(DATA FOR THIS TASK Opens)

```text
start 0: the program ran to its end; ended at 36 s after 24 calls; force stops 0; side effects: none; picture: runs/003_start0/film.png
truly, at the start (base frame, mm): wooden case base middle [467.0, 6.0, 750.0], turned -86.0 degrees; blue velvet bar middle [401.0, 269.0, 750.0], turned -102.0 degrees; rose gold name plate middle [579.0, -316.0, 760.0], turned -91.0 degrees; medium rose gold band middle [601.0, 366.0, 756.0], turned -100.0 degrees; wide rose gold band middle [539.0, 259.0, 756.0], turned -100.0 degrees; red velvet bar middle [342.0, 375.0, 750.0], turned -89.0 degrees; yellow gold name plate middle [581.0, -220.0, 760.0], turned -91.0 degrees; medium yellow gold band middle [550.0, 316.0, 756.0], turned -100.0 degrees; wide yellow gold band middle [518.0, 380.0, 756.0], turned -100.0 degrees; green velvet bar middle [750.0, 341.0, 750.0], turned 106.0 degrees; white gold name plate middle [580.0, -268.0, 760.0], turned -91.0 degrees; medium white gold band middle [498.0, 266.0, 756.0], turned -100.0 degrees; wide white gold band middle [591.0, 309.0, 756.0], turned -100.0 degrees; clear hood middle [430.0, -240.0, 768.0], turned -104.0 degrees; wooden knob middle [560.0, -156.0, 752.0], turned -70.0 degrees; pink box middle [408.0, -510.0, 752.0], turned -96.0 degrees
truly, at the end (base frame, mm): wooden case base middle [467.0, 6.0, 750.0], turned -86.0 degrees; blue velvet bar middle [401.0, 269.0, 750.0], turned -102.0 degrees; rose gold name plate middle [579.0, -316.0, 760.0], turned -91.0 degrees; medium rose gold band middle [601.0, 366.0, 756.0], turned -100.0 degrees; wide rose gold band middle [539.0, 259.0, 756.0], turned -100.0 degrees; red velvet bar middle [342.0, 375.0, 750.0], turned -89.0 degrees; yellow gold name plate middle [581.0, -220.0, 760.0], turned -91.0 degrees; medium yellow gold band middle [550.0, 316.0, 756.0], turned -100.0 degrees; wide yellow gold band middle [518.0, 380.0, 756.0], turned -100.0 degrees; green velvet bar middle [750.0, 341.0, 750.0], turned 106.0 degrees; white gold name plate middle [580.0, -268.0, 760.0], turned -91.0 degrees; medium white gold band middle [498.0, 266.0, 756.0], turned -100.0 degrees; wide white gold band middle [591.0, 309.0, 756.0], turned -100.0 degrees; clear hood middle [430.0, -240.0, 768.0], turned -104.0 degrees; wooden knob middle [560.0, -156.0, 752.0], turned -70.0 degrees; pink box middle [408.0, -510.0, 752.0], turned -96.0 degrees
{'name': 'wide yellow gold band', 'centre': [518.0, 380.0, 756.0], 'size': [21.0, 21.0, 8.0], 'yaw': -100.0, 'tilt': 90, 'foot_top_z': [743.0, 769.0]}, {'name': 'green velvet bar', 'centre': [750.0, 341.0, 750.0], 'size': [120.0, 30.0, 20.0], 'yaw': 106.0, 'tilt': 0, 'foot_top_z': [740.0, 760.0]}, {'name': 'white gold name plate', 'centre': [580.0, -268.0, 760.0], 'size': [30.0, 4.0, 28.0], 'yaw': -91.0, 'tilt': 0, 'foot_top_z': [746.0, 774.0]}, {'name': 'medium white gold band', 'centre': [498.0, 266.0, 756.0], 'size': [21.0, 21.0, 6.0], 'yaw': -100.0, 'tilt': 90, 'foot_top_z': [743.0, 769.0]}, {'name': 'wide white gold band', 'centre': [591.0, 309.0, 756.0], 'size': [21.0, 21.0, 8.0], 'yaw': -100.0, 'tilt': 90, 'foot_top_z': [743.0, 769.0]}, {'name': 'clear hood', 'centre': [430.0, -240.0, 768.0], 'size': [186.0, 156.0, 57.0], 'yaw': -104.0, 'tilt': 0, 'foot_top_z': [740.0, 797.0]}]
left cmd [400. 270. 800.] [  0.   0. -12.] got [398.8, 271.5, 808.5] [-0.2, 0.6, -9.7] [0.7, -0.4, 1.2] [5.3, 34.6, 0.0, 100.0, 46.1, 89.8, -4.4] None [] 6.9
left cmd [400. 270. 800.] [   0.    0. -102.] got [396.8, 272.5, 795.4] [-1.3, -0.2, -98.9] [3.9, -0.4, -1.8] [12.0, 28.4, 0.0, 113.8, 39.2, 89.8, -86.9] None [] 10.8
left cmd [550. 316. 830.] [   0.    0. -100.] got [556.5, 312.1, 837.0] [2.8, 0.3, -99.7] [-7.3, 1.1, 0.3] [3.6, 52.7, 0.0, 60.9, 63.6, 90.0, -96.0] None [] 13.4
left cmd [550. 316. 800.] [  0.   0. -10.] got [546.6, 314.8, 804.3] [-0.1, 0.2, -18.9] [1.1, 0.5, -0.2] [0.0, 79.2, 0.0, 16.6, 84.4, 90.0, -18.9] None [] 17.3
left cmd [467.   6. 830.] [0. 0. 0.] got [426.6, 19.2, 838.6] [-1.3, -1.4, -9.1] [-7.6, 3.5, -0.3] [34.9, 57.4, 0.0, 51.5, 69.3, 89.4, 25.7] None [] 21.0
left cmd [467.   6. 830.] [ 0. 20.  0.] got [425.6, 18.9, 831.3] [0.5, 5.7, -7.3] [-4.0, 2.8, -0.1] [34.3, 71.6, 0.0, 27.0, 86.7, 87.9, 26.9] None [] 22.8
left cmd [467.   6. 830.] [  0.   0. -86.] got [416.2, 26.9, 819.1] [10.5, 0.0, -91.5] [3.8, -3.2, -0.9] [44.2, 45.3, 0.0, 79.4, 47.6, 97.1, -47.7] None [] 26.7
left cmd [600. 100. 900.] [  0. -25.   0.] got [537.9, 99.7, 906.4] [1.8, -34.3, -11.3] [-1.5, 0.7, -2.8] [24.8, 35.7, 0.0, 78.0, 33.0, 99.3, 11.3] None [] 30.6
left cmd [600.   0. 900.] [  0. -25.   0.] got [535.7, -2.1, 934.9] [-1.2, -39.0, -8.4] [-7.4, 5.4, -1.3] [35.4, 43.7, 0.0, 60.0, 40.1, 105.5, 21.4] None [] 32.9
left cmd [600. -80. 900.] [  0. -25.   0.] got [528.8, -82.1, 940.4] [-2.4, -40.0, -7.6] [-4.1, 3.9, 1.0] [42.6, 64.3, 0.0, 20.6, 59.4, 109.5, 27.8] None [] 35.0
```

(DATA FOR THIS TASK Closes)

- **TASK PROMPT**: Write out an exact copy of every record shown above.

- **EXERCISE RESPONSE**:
```text
start 0: the program ran to its end; ended at 36 s after 24 calls; force stops 0; side effects: none; picture: runs/003_start0/film.png
truly, at the start (base frame, mm): wooden case base middle [467.0, 6.0, 750.0], turned -86.0 degrees; blue velvet bar middle [401.0, 269.0, 750.0], turned -102.0 degrees; rose gold name plate middle [579.0, -316.0, 760.0], turned -91.0 degrees; medium rose gold band middle [601.0, 366.0, 756.0], turned -100.0 degrees; wide rose gold band middle [539.0, 259.0, 756.0], turned -100.0 degrees; red velvet bar middle [342.0, 375.0, 750.0], turned -89.0 degrees; yellow gold name plate middle [581.0, -220.0, 760.0], turned -91.0 degrees; medium yellow gold band middle [550.0, 316.0, 756.0], turned -100.0 degrees; wide yellow gold band middle [518.0, 380.0, 756.0], turned -100.0 degrees; green velvet bar middle [750.0, 341.0, 750.0], turned 106.0 degrees; white gold name plate middle [580.0, -268.0, 760.0], turned -91.0 degrees; medium white gold band middle [498.0, 266.0, 756.0], turned -100.0 degrees; wide white gold band middle [591.0, 309.0, 756.0], turned -100.0 degrees; clear hood middle [430.0, -240.0, 768.0], turned -104.0 degrees; wooden knob middle [560.0, -156.0, 752.0], turned -70.0 degrees; pink box middle [408.0, -510.0, 752.0], turned -96.0 degrees
truly, at the end (base frame, mm): wooden case base middle [467.0, 6.0, 750.0], turned -86.0 degrees; blue velvet bar middle [401.0, 269.0, 750.0], turned -102.0 degrees; rose gold name plate middle [579.0, -316.0, 760.0], turned -91.0 degrees; medium rose gold band middle [601.0, 366.0, 756.0], turned -100.0 degrees; wide rose gold band middle [539.0, 259.0, 756.0], turned -100.0 degrees; red velvet bar middle [342.0, 375.0, 750.0], turned -89.0 degrees; yellow gold name plate middle [581.0, -220.0, 760.0], turned -91.0 degrees; medium yellow gold band middle [550.0, 316.0, 756.0], turned -100.0 degrees; wide yellow gold band middle [518.0, 380.0, 756.0], turned -100.0 degrees; green velvet bar middle [750.0, 341.0, 750.0], turned 106.0 degrees; white gold name plate middle [580.0, -268.0, 760.0], turned -91.0 degrees; medium white gold band middle [498.0, 266.0, 756.0], turned -100.0 degrees; wide white gold band middle [591.0, 309.0, 756.0], turned -100.0 degrees; clear hood middle [430.0, -240.0, 768.0], turned -104.0 degrees; wooden knob middle [560.0, -156.0, 752.0], turned -70.0 degrees; pink box middle [408.0, -510.0, 752.0], turned -96.0 degrees
{'name': 'wide yellow gold band', 'centre': [518.0, 380.0, 756.0], 'size': [21.0, 21.0, 8.0], 'yaw': -100.0, 'tilt': 90, 'foot_top_z': [743.0, 769.0]}, {'name': 'green velvet bar', 'centre': [750.0, 341.0, 750.0], 'size': [120.0, 30.0, 20.0], 'yaw': 106.0, 'tilt': 0, 'foot_top_z': [740.0, 760.0]}, {'name': 'white gold name plate', 'centre': [580.0, -268.0, 760.0], 'size': [30.0, 4.0, 28.0], 'yaw': -91.0, 'tilt': 0, 'foot_top_z': [746.0, 774.0]}, {'name': 'medium white gold band', 'centre': [498.0, 266.0, 756.0], 'size': [21.0, 21.0, 6.0], 'yaw': -100.0, 'tilt': 90, 'foot_top_z': [743.0, 769.0]}, {'name': 'wide white gold band', 'centre': [591.0, 309.0, 756.0], 'size': [21.0, 21.0, 8.0], 'yaw': -100.0, 'tilt': 90, 'foot_top_z': [743.0, 769.0]}, {'name': 'clear hood', 'centre': [430.0, -240.0, 768.0], 'size': [186.0, 156.0, 57.0], 'yaw': -104.0, 'tilt': 0, 'foot_top_z': [740.0, 797.0]}]
left cmd [400. 270. 800.] [  0.   0. -12.] got [398.8, 271.5, 808.5] [-0.2, 0.6, -9.7] [0.7, -0.4, 1.2] [5.3, 34.6, 0.0, 100.0, 46.1, 89.8, -4.4] None [] 6.9
left cmd [400. 270. 800.] [   0.    0. -102.] got [396.8, 272.5, 795.4] [-1.3, -0.2, -98.9] [3.9, -0.4, -1.8] [12.0, 28.4, 0.0, 113.8, 39.2, 89.8, -86.9] None [] 10.8
left cmd [550. 316. 830.] [   0.    0. -100.] got [556.5, 312.1, 837.0] [2.8, 0.3, -99.7] [-7.3, 1.1, 0.3] [3.6, 52.7, 0.0, 60.9, 63.6, 90.0, -96.0] None [] 13.4
left cmd [550. 316. 800.] [  0.   0. -10.] got [546.6, 314.8, 804.3] [-0.1, 0.2, -18.9] [1.1, 0.5, -0.2] [0.0, 79.2, 0.0, 16.6, 84.4, 90.0, -18.9] None [] 17.3
left cmd [467.   6. 830.] [0. 0. 0.] got [426.6, 19.2, 838.6] [-1.3, -1.4, -9.1] [-7.6, 3.5, -0.3] [34.9, 57.4, 0.0, 51.5, 69.3, 89.4, 25.7] None [] 21.0
left cmd [467.   6. 830.] [ 0. 20.  0.] got [425.6, 18.9, 831.3] [0.5, 5.7, -7.3] [-4.0, 2.8, -0.1] [34.3, 71.6, 0.0, 27.0, 86.7, 87.9, 26.9] None [] 22.8
left cmd [467.   6. 830.] [  0.   0. -86.] got [416.2, 26.9, 819.1] [10.5, 0.0, -91.5] [3.8, -3.2, -0.9] [44.2, 45.3, 0.0, 79.4, 47.6, 97.1, -47.7] None [] 26.7
left cmd [600. 100. 900.] [  0. -25.   0.] got [537.9, 99.7, 906.4] [1.8, -34.3, -11.3] [-1.5, 0.7, -2.8] [24.8, 35.7, 0.0, 78.0, 33.0, 99.3, 11.3] None [] 30.6
left cmd [600.   0. 900.] [  0. -25.   0.] got [535.7, -2.1, 934.9] [-1.2, -39.0, -8.4] [-7.4, 5.4, -1.3] [35.4, 43.7, 0.0, 60.0, 40.1, 105.5, 21.4] None [] 32.9
left cmd [600. -80. 900.] [  0. -25.   0.] got [528.8, -82.1, 940.4] [-2.4, -40.0, -7.6] [-4.1, 3.9, 1.0] [42.6, 64.3, 0.0, 20.6, 59.4, 109.5, 27.8] None [] 35.0
```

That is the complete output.